I checked the parcel in my status-window mail tab from the main quest.
“They only issue companion-draw tickets here, huh?”
“That’s right.”
He now surrendered information willingly. I nodded and opened the mail details.
[Guaranteed 4★ Ticket]
[Guaranteed 5★ Ticket]
Tickets for those whose probabilities he’d manipulated. I already guessed which monster with five stars despite no bond it must be, but now it was just setting things up.
“How about creating a welcoming atmosphere so it’s less of a shock?”
“Yeah Party~”
Good suggestion.
I turned to Cheongryeo.
“Hey.”
“Hm?”
“You do it.”
If he had any conscience, he’d volunteer. He didn’t—so I’d make him.
And soon after:
“What’s going on?”
“Uh...?”
After wrapping a 1-night, 2-day variety-show shoot, Jin Chaeyul and Oh Yoon-shin returned to the unexpected sight.
“Hyung?”
“.......”
Cheongryeo, wearing a party hat and holding a huge sign that read Welcome VTIC in both hands, smiled.
I shoved a party horn into his mouth. His smile deepened.
They must’ve felt “kill us if you ask questions,” but fortunately they saw the living room first:
Candles, balloons, confetti.
The party triad.
Color returned to Jin Chaeyul’s face.
“A surprise party...? It’s not my birthday!”
“Exactly.”
“No.”
I applauded without expression.
clap clap
The others followed.
“A welcome-back party.”
“...??”
“It might shock you a bit, but it’s harmless, so don’t worry.”

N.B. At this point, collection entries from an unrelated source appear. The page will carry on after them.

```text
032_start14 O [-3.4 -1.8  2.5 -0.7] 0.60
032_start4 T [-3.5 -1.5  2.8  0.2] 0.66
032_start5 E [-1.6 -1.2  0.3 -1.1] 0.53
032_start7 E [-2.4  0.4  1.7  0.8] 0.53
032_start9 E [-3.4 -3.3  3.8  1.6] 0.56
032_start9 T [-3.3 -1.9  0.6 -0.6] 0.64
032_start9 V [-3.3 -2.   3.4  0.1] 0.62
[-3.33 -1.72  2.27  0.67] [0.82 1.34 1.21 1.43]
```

Then I opened the two guaranteed tickets from mail.
[★★★★ Oh Yoon-shin / Lead Rapper]
[★★★★★ Jin Chaeyul / Center]
After a brief adjustment:
“Welcome. Senpai, we’re glad you’re back.”
“...??”
“Welcome to WISE.”
Judan waved. Chaeyul staggered upright, bewildered, and Yoon-shin looked about to faint.
I spoke solemnly.
“Sorry, but we need you to work right away.”
“Yes?”
“Our showcase is just around the corner.”
“Uh...??”
And so the K-pop hell joint camp was opened.